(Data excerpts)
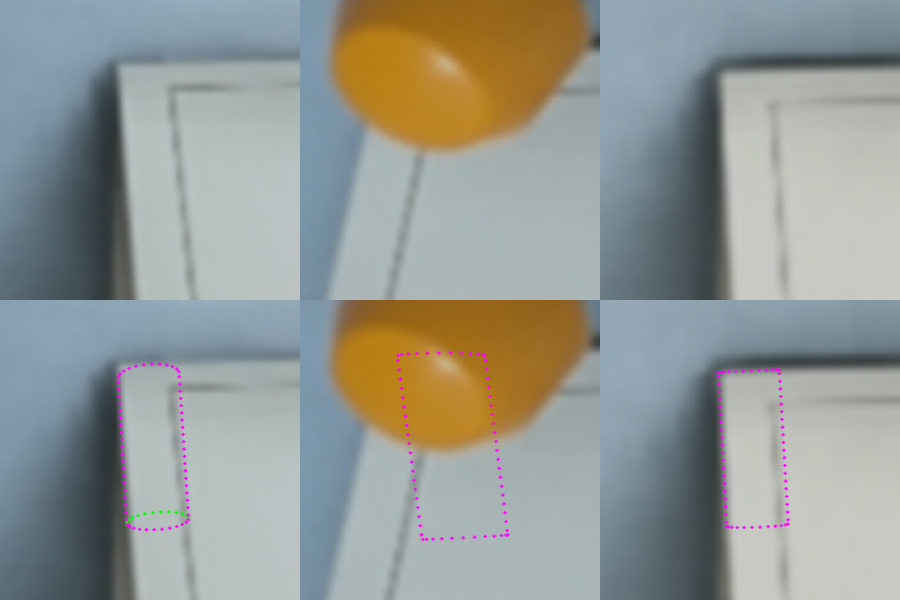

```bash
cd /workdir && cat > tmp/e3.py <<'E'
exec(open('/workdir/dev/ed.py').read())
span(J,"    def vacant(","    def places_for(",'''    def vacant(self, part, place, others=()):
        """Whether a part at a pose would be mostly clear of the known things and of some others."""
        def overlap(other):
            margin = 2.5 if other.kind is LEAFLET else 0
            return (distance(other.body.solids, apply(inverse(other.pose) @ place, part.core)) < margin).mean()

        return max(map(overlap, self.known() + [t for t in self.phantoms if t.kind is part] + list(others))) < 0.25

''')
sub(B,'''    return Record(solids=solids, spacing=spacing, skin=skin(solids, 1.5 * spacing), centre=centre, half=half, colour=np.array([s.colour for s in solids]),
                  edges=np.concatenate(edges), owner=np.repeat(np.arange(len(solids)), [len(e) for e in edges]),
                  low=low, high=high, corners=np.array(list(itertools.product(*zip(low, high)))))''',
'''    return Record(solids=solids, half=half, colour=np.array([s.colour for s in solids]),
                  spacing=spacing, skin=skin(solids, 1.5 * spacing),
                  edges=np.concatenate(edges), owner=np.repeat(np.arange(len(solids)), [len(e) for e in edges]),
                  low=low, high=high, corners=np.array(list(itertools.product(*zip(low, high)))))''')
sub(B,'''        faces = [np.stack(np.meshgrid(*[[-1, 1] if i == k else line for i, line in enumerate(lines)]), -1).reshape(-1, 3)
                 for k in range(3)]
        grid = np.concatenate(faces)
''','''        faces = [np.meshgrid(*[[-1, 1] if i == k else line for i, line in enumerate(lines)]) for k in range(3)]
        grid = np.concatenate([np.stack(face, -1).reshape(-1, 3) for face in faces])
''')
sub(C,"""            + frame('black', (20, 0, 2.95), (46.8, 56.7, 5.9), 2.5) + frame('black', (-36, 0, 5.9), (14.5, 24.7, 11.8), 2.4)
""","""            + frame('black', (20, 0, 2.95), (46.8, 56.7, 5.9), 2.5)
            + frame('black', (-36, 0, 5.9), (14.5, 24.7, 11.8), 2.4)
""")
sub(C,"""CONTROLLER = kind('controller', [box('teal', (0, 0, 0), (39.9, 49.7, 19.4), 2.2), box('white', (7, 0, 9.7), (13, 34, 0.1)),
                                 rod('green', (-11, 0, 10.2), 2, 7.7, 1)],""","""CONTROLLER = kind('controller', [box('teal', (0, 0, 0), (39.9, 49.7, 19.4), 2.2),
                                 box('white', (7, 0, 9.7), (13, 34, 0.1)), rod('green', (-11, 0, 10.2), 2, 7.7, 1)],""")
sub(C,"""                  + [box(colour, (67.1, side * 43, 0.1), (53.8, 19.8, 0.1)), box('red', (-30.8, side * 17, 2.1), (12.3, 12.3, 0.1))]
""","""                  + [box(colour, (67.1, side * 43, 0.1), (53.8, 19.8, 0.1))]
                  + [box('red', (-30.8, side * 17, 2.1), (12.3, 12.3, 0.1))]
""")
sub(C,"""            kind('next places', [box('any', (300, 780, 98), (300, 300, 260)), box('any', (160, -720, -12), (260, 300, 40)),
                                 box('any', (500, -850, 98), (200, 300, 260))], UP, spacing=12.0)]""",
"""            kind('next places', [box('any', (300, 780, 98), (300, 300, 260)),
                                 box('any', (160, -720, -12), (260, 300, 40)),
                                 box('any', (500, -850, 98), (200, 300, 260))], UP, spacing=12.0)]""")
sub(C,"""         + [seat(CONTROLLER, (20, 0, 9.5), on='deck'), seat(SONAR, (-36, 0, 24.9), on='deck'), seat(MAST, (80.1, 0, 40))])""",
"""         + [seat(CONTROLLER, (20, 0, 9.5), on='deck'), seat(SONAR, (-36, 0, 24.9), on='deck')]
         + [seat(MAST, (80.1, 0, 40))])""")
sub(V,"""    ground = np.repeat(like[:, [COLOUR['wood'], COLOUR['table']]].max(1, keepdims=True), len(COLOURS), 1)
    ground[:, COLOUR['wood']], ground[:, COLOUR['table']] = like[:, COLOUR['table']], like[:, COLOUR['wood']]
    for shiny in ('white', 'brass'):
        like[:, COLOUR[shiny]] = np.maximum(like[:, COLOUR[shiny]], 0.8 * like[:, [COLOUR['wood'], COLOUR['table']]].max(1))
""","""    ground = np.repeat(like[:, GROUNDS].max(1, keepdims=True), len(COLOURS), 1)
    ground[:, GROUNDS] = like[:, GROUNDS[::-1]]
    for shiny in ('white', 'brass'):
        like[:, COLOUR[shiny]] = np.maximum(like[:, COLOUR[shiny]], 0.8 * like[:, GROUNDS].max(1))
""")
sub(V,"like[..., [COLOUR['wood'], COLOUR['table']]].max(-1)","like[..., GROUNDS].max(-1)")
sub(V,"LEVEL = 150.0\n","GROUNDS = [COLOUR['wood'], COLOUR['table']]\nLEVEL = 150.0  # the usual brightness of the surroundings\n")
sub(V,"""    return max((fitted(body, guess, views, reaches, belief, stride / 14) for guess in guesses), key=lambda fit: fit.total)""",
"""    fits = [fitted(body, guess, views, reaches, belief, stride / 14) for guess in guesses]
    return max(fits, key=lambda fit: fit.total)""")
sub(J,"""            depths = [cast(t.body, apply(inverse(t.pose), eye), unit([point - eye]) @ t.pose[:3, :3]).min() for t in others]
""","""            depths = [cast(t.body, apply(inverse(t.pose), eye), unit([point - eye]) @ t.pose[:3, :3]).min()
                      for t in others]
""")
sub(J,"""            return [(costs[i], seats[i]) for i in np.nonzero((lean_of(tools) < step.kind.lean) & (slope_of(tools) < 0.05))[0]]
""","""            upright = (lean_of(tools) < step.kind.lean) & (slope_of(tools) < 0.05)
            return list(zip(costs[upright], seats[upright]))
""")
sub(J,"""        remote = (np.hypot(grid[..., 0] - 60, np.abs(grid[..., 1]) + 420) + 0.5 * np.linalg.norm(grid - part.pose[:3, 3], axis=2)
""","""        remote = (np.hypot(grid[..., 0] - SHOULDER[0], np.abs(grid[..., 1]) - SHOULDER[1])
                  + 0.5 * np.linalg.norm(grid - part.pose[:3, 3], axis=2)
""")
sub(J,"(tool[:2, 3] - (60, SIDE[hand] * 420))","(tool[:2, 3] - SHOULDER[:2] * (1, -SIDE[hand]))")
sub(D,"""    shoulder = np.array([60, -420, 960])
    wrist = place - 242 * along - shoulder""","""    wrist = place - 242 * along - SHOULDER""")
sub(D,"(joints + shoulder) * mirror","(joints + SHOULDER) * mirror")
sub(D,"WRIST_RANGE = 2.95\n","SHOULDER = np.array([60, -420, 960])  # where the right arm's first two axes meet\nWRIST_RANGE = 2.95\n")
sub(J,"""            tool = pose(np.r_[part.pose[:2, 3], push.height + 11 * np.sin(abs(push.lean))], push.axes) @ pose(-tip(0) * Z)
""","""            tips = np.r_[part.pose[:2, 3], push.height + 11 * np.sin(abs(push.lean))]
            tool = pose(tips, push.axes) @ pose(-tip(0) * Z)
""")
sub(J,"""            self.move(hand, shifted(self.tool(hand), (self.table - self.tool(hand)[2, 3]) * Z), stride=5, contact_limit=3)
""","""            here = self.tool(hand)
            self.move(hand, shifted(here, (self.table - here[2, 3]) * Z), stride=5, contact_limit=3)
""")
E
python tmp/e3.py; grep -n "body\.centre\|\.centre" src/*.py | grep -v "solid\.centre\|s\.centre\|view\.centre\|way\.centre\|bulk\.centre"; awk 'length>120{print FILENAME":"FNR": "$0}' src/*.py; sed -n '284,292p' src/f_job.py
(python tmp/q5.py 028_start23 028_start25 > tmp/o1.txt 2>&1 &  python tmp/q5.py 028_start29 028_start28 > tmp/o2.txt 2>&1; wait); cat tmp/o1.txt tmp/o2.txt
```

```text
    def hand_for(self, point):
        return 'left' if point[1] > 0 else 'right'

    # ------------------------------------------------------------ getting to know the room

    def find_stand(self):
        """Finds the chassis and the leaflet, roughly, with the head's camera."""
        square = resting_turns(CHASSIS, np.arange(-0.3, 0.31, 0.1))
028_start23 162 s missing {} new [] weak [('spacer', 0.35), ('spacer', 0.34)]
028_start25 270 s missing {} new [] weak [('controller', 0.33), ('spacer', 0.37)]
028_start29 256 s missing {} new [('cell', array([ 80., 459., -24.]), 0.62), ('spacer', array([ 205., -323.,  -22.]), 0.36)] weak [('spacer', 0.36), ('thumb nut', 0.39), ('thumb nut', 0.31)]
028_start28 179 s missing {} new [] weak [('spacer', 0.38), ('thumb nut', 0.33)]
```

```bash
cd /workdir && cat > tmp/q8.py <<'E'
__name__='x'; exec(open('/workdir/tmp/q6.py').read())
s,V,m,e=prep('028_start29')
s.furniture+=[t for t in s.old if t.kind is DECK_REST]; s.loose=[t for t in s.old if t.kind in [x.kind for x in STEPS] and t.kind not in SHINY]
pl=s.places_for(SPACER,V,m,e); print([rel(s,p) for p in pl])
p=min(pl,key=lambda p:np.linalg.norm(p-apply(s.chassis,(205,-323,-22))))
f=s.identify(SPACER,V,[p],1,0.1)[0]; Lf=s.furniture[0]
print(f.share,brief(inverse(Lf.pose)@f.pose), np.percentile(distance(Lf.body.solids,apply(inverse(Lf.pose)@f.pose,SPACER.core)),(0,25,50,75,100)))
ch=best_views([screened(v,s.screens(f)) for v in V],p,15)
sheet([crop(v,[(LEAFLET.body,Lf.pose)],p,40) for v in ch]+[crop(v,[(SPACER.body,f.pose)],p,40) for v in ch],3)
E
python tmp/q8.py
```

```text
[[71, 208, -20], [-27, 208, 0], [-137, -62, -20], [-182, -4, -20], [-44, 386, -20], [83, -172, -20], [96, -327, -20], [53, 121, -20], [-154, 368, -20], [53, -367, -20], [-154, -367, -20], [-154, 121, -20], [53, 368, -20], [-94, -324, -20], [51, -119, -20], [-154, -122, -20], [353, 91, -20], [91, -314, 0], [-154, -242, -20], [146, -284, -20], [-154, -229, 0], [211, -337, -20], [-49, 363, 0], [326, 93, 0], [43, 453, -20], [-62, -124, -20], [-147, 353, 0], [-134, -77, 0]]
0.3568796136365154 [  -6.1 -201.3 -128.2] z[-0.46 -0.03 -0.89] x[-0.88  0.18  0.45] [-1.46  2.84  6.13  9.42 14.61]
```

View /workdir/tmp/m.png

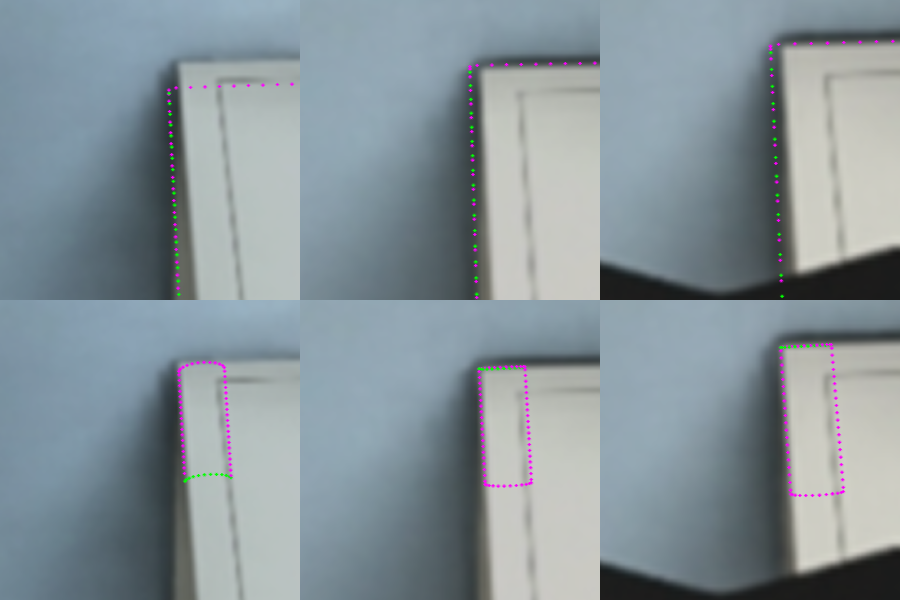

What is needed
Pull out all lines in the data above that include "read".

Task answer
exec(open('/workdir/dev/ed.py').read())
__name__='x'; exec(open('/workdir/tmp/q6.py').read())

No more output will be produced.